73 In conclusion, Senior Tribunal Member Balding stated:
- “In dealing with the errors made by the Adjudicator I have addressed many of the issues required to be determined as to whether the owners corporation has unreasonably refused to make the proposed by-law having regard to the interest of the lot owners in the use and enjoyment of the common property and having regard to the rights and reasonable expectations of the Reens.
- In my view the matters set out by the lot owners in particular Ms Yule as their reasons as to why they voted against the by-law for the most part provide a sound basis for rejecting the by-law and outweigh the rights and reasonable expectations of the Reens.
- For these reasons I am satisfied the orders of the Adjudicator should be set aside and the order made as above.”

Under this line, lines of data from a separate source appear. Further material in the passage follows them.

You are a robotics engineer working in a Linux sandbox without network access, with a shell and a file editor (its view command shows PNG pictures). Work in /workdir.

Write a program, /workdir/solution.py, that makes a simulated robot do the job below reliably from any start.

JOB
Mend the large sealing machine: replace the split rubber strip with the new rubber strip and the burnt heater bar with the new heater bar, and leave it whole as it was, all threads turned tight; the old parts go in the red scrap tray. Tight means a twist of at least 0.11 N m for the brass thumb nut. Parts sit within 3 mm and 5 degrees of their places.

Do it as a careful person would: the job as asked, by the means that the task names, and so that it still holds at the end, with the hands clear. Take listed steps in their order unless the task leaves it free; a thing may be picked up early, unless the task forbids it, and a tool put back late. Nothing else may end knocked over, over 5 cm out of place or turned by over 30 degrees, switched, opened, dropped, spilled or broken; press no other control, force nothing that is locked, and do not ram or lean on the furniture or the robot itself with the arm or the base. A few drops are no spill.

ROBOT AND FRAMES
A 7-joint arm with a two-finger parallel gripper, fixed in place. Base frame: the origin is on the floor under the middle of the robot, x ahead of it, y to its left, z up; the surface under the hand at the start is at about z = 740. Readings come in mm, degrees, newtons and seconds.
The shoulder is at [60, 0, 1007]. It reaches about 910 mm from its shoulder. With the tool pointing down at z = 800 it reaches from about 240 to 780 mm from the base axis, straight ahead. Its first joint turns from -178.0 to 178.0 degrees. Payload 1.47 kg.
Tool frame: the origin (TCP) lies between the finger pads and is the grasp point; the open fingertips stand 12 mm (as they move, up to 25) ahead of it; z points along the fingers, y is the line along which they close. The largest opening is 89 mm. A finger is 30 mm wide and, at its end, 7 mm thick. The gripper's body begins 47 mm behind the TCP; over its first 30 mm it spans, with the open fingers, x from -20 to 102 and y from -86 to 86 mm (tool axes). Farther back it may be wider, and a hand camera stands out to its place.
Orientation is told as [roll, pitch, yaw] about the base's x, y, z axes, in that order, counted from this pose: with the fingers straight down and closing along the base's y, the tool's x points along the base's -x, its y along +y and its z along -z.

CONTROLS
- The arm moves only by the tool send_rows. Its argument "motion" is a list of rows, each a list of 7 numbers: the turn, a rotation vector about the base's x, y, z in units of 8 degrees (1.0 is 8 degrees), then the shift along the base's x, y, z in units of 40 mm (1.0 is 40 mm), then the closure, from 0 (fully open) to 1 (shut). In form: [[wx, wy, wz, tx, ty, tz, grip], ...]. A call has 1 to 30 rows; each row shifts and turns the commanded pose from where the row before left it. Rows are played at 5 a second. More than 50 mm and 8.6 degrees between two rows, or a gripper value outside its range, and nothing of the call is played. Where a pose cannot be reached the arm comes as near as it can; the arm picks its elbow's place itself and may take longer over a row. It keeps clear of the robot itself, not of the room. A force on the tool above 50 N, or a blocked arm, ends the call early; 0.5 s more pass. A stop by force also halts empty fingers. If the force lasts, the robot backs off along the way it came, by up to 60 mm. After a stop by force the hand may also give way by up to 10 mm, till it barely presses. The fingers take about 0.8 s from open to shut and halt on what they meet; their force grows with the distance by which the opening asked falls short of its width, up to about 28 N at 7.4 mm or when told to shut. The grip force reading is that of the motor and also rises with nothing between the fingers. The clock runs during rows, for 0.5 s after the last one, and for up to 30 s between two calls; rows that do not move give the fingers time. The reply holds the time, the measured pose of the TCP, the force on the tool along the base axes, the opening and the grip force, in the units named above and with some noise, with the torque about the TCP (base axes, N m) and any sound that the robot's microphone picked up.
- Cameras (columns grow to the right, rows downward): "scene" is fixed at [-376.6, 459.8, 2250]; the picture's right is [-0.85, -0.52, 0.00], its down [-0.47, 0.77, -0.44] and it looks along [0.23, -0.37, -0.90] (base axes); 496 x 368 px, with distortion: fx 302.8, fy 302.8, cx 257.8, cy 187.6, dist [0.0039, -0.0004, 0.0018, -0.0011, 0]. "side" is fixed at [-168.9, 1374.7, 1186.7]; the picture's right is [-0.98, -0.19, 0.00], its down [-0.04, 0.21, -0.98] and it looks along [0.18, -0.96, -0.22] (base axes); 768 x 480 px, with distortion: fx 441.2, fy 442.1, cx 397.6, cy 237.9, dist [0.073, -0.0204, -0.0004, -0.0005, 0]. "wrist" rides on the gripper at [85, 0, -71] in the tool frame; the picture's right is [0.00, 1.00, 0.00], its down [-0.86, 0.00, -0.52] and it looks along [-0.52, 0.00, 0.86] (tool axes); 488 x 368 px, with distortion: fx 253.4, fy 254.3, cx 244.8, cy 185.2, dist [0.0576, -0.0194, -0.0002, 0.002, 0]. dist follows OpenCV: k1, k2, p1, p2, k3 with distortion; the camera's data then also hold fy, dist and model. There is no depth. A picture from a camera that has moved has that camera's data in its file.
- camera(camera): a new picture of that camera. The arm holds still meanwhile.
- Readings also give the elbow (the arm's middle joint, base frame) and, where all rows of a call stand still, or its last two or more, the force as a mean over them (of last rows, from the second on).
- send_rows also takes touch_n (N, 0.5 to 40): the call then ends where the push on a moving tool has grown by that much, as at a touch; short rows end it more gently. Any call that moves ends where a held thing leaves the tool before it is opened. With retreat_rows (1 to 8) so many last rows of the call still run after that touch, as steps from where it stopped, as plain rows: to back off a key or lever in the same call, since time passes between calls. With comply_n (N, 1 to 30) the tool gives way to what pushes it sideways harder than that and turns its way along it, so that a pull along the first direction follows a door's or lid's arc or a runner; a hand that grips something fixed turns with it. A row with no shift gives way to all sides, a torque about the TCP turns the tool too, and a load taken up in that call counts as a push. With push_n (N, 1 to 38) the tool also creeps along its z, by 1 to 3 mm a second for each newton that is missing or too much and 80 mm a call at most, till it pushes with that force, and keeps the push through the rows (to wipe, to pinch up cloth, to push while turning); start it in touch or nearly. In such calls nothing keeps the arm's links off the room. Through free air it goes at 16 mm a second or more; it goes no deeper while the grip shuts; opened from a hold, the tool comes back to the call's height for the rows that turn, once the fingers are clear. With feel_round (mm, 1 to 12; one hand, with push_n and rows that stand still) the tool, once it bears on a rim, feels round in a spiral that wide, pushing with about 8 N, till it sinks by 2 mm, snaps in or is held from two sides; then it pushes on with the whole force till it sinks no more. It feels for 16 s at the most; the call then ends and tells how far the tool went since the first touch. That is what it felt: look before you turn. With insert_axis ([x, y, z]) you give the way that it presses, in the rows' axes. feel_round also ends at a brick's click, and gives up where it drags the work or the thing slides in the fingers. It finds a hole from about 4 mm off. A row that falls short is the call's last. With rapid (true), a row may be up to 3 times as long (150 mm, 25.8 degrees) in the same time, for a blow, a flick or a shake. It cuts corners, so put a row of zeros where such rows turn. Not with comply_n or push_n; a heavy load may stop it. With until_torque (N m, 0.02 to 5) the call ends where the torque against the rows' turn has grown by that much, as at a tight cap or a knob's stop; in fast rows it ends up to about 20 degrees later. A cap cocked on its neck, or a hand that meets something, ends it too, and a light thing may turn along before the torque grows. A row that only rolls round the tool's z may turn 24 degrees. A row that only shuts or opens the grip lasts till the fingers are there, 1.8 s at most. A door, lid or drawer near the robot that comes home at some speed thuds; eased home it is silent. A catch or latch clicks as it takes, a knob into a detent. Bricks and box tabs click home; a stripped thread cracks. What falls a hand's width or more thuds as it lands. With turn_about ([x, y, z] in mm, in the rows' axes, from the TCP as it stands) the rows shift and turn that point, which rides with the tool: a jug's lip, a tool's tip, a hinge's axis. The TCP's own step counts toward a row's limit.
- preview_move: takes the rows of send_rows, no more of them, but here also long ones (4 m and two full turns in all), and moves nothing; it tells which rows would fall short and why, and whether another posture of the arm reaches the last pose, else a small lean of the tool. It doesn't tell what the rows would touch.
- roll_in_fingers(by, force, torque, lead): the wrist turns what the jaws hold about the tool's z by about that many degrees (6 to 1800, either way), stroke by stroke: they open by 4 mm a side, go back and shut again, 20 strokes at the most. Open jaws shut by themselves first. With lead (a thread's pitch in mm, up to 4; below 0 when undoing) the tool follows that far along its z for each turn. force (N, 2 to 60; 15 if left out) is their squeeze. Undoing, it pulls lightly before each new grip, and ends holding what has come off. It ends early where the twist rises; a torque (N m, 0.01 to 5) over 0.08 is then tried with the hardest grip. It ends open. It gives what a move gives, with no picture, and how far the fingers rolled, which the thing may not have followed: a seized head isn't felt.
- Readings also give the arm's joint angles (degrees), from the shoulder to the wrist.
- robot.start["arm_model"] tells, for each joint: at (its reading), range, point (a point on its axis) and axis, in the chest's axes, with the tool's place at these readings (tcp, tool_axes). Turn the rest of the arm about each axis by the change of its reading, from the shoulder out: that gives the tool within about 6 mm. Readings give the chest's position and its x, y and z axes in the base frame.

74 In my view the Senior Tribunal Member applied the correct statutory test set out in s 158(2). It was open to the Senior Tribunal Member to come to the decision that she did. The Senior Tribunal Member did not address irrelevant considerations in exercising her discretion. There is no error of law. Hence, it is not necessary to consider the matters raised in the notice of contention. The appeal is dismissed. The orders of Senior Tribunal Member Balding dated 29 May 2008 are affirmed. The amended summons filed 28 July 2008 is dismissed.
75 In my view, the parties have taken up a vast amount of the Tribunal and Court’s time, incurred a large amount of legal costs and have not had any success resolving their problems with car parking. If the parties were minded to approach the resolution of this matter with a spirit of co-operation they may be able to mediate a compromise.
76 Costs are discretionary. Costs normally follow the event. The plaintiffs are to pay the first defendant’s costs as agreed or assessed.
The Court orders
(1) The appeal is dismissed.
(2) The orders of Senior Tribunal Member Balding dated 29 May 2008 are affirmed.
(4) The plaintiffs are to pay the first defendant’s costs as agreed or assessed.(3) The amended summons filed 28 July 2008 is dismissed.